As it did at my trial, the elevator stops at the Wizengamot level at the very bottom, where the Hall of Clans chamber is also used as a meeting-place for the full Wizengamot and a courtroom for high-profile trials. Hermione leads me not into the chamber – that won't be open for another fifteen minutes – but instead into the Hall of Clans' lounge, to wait in style for the trial to begin.
The lounge is incredibly opulent, with polished wood floors, ornate woodwork and gilded, red-leather furniture. A fortune in paintings and tapestries covers the walls, and a crystal chandelier hangs from the vaulted ceiling. Hermione smiles indulgently as I look around in awe.
It's not too crowded in here yet – Hermione and I arrived comfortably early. Most of the people there, I don't recognize – but eventually my eye catches on two people standing in the corner. Narcissa Black, the elegant crow, and Lucius Malfoy, the absurd, flashy peacock, are standing together, sipping drinks. I tilt my head, look a little closer – yes, Draco is there too, seemingly hiding from me behind his mother. I slither closer.

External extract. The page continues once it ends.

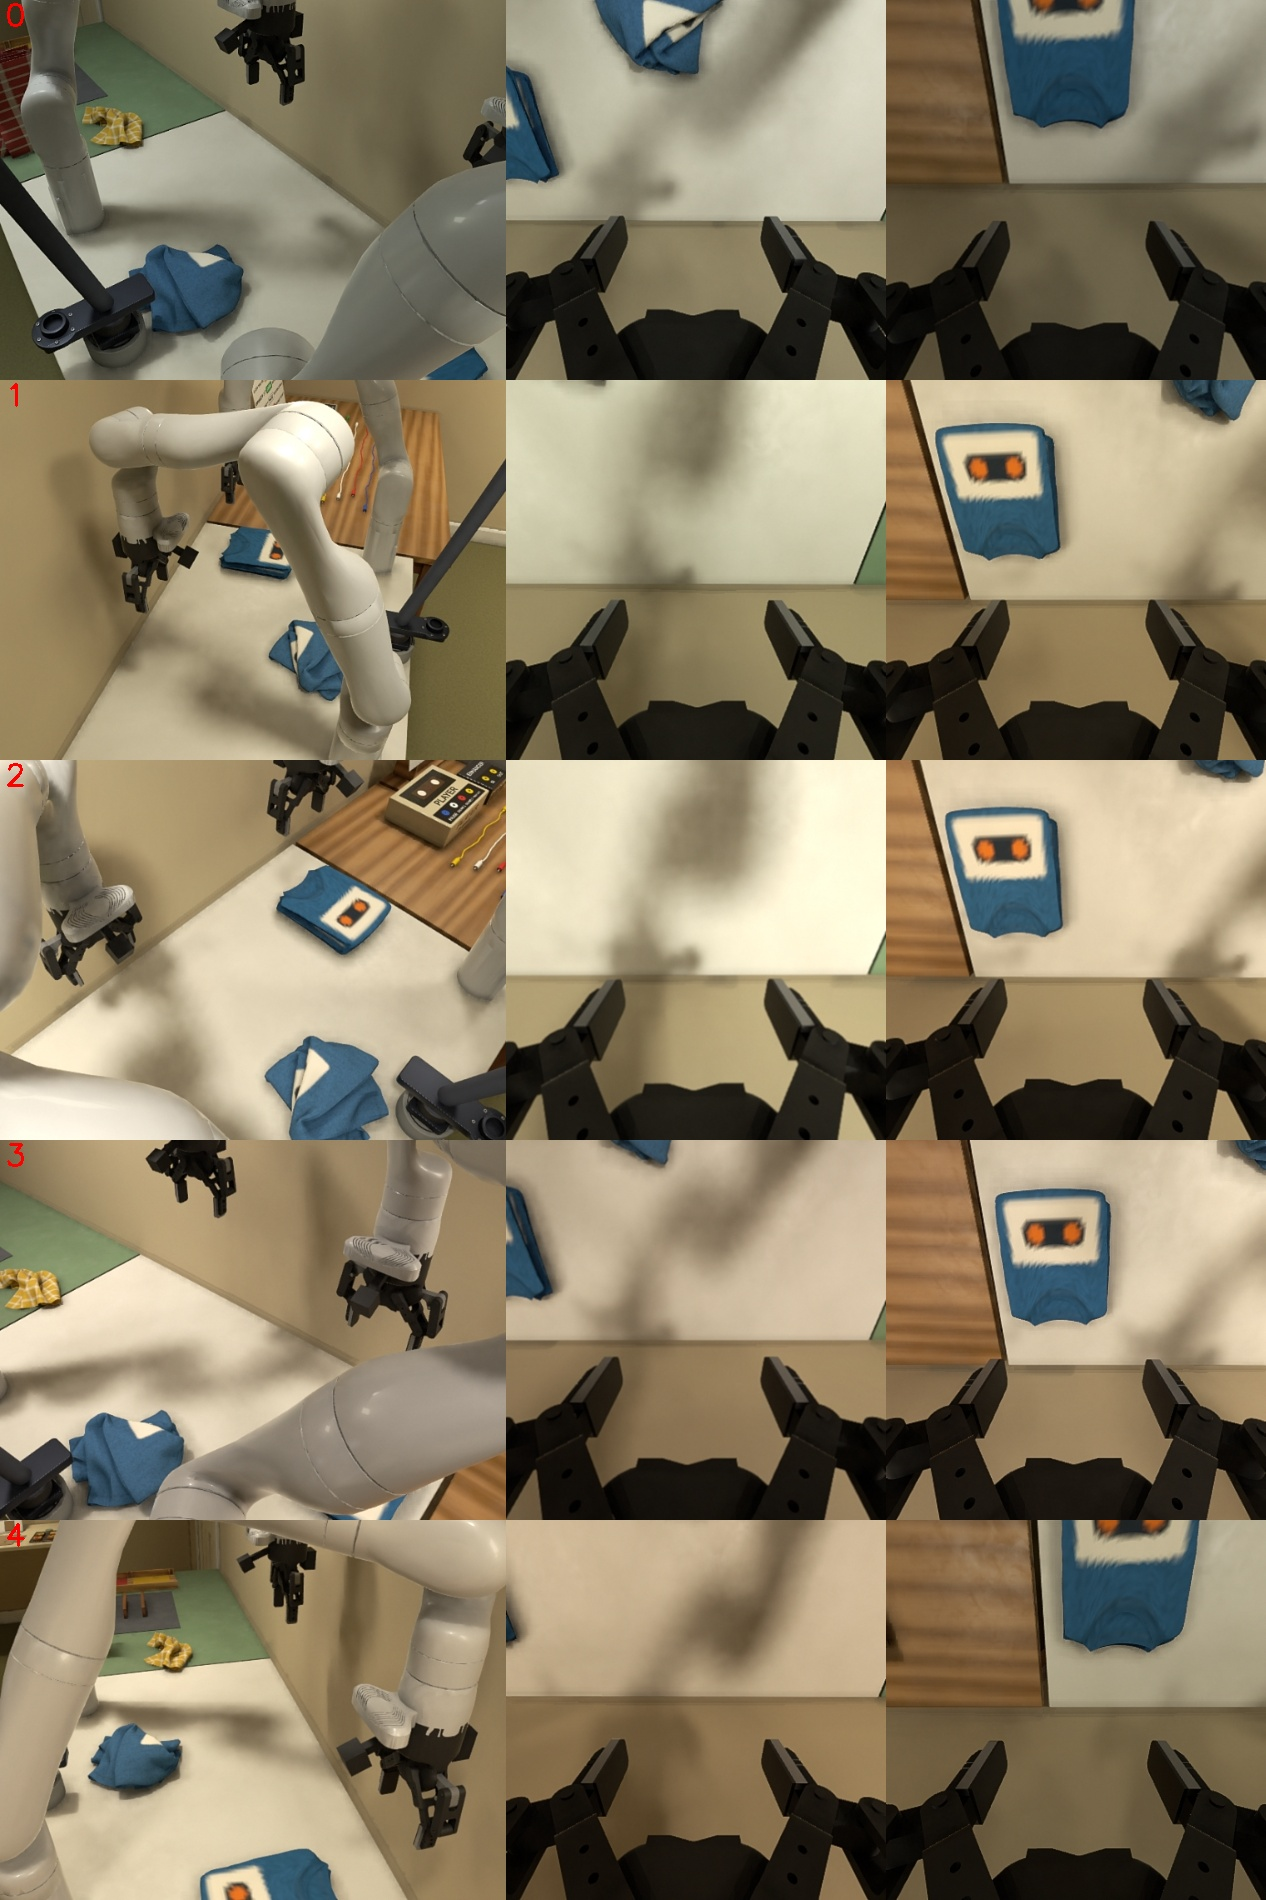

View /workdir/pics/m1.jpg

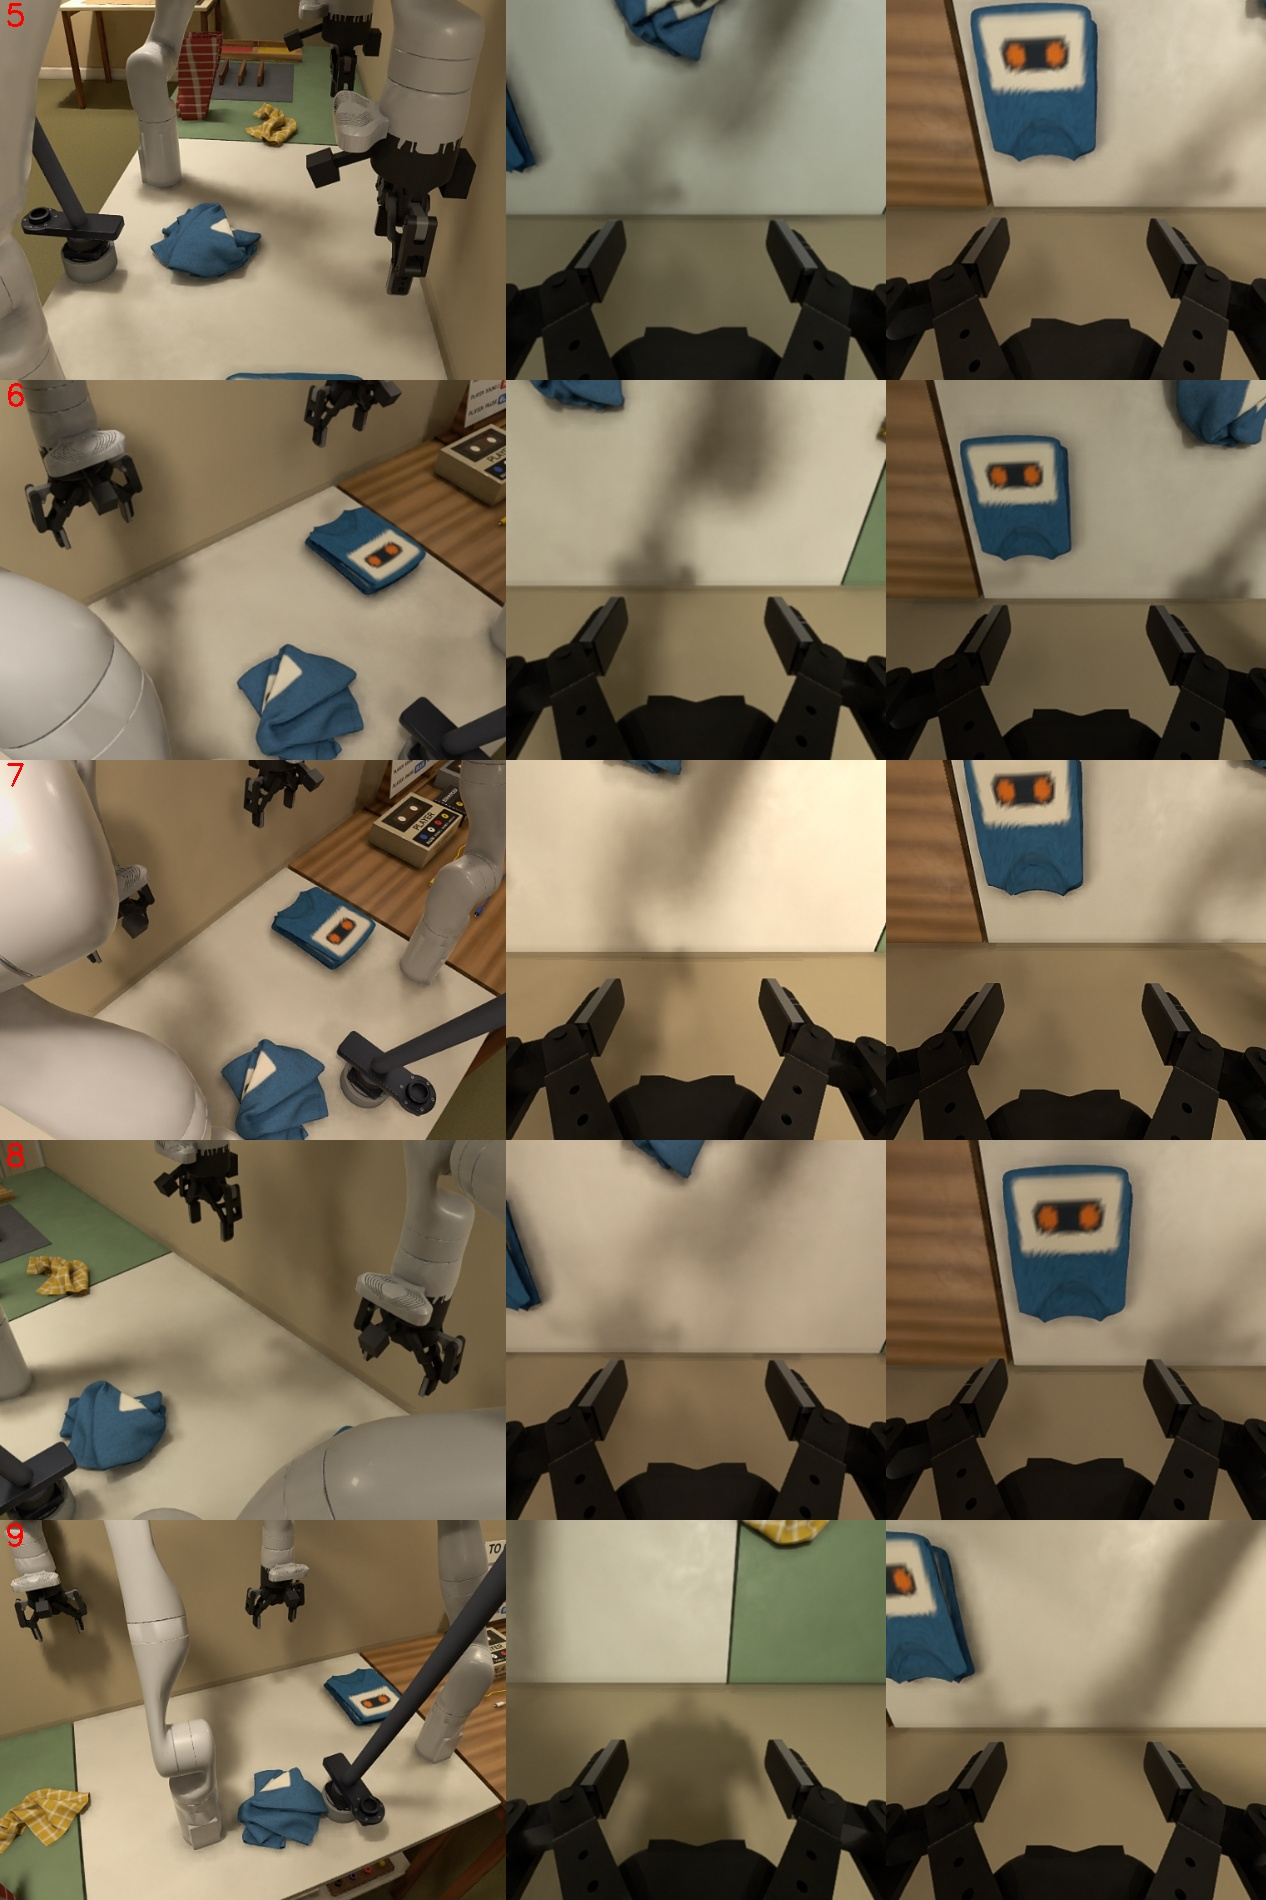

"Do you think I don't see you, Lord Black?" I ask pointedly. It's all I can do not to roll my eyes at the title. Lord and Lady are the poncey courtesy titles for members of the Hall of Clans – though, thank Merlin, no one uses them for anything but Wizengamot business. We're not Muggles. We don't have to posture and strut about how noble we are. Those of us who are Pureshapes can damn well show it.
"L-Lady Gaunt," he stammers. "I'm... surprised you came to see me. You don't usually seek me out."
"True," I say, tilting my head. "But I'm a basilisk. When I see someone hiding from me, that just makes it harder to resist. And I'm not sure why you're so embarrassed – you're usually so bold. Is this about that conversation we had on the train?" I grin wickedly with one fang out. "I don't see why. You were right. I'm not a Potter."
His parents double-take – as if not believing that their son was quite so foolish as to needle me the very day I became a Gaunt. Draco himself stammers, trying to find a response – until he's given a merciful reprieve.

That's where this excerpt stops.